Pensei muito antes de escrever aqui para ti... Não porque nunca te tenha escrito, mas porque te sinto como das coisas mais privadas que tenho. Depois, lembrei-me do quanto tu gostavas de escrever, do poeta que tinhas dentro de ti, de como gostavas de deixar no papel o que vivias... E foi o mais importante que me deixaste! As tuas folhas rabiscadas, ora com poesia, ora com diários de uma vida às vezes leviana, ora com nomes estranhos da industria farmacêutica...
É o que tenho teu. É o que era teu, agora é meu, e um dia será das minhas filhas! E acho que é por isso que também gosto de escrever... Porque passar os nossos sentimentos e as nossas memórias para o papel faz com que se tornem eternas.
Recordo-me de ti a declamar poesia, normalmente já depois de uns copos de vinho...
Os poemas saiam da tua alma, com a mesma intensidade com que o poeta um dia os escreveu num papel.
Recordo-me de ti como um homem bom, muito humano, muito humilde, muito amigo, de uma simplicidade rara, e com um desapego aos bens materiais que só conheci em ti.

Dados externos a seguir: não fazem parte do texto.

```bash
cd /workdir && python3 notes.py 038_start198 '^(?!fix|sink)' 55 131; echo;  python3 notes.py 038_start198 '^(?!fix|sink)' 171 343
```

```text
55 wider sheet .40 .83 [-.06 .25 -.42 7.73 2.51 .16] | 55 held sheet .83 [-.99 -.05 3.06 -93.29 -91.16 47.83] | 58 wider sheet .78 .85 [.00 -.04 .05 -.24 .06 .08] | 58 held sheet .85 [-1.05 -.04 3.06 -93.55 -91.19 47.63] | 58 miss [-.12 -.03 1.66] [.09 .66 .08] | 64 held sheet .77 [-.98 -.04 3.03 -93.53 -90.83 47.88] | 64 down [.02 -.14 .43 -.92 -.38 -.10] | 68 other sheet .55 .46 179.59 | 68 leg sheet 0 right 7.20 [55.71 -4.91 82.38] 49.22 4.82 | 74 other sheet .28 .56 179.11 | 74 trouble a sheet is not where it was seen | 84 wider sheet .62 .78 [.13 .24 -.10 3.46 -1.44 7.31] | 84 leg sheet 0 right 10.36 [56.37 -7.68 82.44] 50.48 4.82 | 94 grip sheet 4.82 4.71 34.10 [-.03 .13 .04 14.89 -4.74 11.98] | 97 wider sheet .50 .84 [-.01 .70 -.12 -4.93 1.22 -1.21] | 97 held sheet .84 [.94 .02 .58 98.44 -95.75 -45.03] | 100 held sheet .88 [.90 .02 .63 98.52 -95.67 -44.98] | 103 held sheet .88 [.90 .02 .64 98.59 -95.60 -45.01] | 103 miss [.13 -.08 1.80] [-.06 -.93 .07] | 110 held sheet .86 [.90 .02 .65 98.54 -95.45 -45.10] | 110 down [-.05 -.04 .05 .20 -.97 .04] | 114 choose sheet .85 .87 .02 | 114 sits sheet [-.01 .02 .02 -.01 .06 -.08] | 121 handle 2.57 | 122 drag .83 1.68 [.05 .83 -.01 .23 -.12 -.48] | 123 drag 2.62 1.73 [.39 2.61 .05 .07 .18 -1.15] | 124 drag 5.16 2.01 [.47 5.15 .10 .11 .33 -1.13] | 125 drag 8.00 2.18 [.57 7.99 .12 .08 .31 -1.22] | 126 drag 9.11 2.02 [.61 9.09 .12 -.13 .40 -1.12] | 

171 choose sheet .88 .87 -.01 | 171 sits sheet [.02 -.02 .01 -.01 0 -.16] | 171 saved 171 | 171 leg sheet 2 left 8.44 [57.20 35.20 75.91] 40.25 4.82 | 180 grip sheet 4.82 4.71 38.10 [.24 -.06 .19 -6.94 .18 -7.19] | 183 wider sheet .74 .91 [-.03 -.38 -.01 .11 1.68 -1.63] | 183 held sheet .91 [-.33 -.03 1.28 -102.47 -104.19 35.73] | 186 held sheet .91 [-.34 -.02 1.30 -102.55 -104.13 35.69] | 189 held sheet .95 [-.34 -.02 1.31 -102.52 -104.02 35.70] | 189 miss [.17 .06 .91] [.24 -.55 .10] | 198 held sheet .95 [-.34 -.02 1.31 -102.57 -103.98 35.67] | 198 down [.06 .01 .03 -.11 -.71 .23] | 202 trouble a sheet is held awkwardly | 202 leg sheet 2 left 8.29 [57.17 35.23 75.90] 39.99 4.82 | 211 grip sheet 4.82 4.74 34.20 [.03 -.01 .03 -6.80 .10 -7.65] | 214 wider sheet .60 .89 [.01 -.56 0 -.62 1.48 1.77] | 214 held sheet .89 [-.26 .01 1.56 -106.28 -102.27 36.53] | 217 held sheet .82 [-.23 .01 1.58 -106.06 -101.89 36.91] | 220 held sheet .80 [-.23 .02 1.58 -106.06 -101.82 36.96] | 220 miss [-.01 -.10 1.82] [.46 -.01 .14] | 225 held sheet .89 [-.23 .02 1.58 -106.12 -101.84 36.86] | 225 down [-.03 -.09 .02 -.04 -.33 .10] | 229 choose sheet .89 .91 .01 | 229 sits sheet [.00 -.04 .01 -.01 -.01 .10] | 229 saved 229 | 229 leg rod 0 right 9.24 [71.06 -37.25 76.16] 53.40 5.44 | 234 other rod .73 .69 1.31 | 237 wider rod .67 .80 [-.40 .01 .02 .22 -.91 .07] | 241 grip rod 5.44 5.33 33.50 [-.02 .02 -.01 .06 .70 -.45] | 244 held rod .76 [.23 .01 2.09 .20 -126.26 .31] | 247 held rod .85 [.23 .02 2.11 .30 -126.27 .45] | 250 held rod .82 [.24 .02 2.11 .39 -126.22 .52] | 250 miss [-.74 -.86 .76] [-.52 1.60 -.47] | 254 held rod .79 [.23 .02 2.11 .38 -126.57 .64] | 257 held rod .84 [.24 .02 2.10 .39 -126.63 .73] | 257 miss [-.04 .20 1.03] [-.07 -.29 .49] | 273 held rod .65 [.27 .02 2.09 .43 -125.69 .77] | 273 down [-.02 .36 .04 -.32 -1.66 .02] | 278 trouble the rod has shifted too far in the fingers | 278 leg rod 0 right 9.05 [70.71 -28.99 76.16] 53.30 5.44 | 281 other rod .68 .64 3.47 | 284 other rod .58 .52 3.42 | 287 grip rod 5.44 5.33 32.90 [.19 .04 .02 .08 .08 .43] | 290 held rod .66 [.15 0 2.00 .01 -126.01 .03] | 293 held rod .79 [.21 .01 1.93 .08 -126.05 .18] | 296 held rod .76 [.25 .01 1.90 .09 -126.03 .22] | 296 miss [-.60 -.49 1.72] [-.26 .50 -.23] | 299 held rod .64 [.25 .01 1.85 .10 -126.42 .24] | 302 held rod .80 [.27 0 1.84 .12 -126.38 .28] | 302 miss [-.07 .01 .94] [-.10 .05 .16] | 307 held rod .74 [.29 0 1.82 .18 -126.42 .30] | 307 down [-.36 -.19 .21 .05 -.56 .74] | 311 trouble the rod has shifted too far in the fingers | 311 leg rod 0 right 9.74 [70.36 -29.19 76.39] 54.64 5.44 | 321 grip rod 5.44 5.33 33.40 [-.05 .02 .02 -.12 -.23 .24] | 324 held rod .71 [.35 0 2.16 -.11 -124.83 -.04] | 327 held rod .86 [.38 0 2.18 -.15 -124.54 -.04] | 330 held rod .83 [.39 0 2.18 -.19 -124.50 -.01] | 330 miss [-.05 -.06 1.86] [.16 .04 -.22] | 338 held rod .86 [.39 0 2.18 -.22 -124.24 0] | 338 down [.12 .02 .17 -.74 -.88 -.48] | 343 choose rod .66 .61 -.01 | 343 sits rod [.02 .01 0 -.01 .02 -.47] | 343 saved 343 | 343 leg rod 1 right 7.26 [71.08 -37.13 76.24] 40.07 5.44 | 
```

Sonhador, libertino, de coração aberto ao mundo, gargalhada fácil, sorriso bondoso.
Tinhas pouco juízo, é verdade. Mas um sentido de justiça gigante.
Viveste a vida sempre à tua maneira, subiste na vida com uma inteligência desigual, caíste tantas e tantas vezes, e ergueste-te outras tantas.
Foste o melhor amigo que alguém podia ter, aquele que dá o que tem e o que não tem, aquele da "camisa branca" como diz a musica que tanto ouvíamos... Não eras o amigo presente, mas eras o que aparecia sempre que era preciso! Acho que herdei isso de ti.
Tinhas de viver rodeado de paixão. Ou pelo menos de algo que achasses (e sentisses) que era paixão. E, embora me tenhas ensinado que a paixão um dia passa e que o mais importante na vida é o amor (sabias tão bem isso, em teoria), precisavas sempre de te sentir apaixonado! Assim, viveste intensamente todas as tuas paixões, enquanto duraram. E sei que levaste contigo cada uma delas no coração. Algumas ficaram no meu também, até hoje. Outras não, é assim a vida.
Sou filha de Pais separados que, com orgulho, posso dizer que os meus Pais foram sempre os melhores amigos! Até ao fim. E, olhando em volta e vendo o que hoje se passa com tantas famílias, tive uma sorte do caraças! Nem sempre foste presente, mas também nunca te senti ausente, porque houve sempre uma mulher extraordinária que me lembrava que tu, mesmo não estando era como se estivesses, e com uma arte que só se explica pelo facto de ser uma Mãe como há poucas, camuflava a tua ausência. E estava tudo bem.
Foi muitas vezes Pai e Mãe, mas nunca esteve sozinha nisto de criar uma filha. Porque tu, não estando sempre, estavas lá quando era preciso.
Foste um Pai para muita gente, um professor para outros, e um sogro que fazia questão de pedir ao genro que não seguisse as suas pisadas. E sei que, onde estiveres, estás muito orgulhoso dele, e do homem (e Pai) que se tornou...
Mostraste a muita gente, enquanto cá estavas e quando partiste, que realmente o que interessa nesta vida é vivê-la da forma que mais gostamos, com valores, alegria, bondade, simplicidade, humildade e respeito pelo que nos rodeia.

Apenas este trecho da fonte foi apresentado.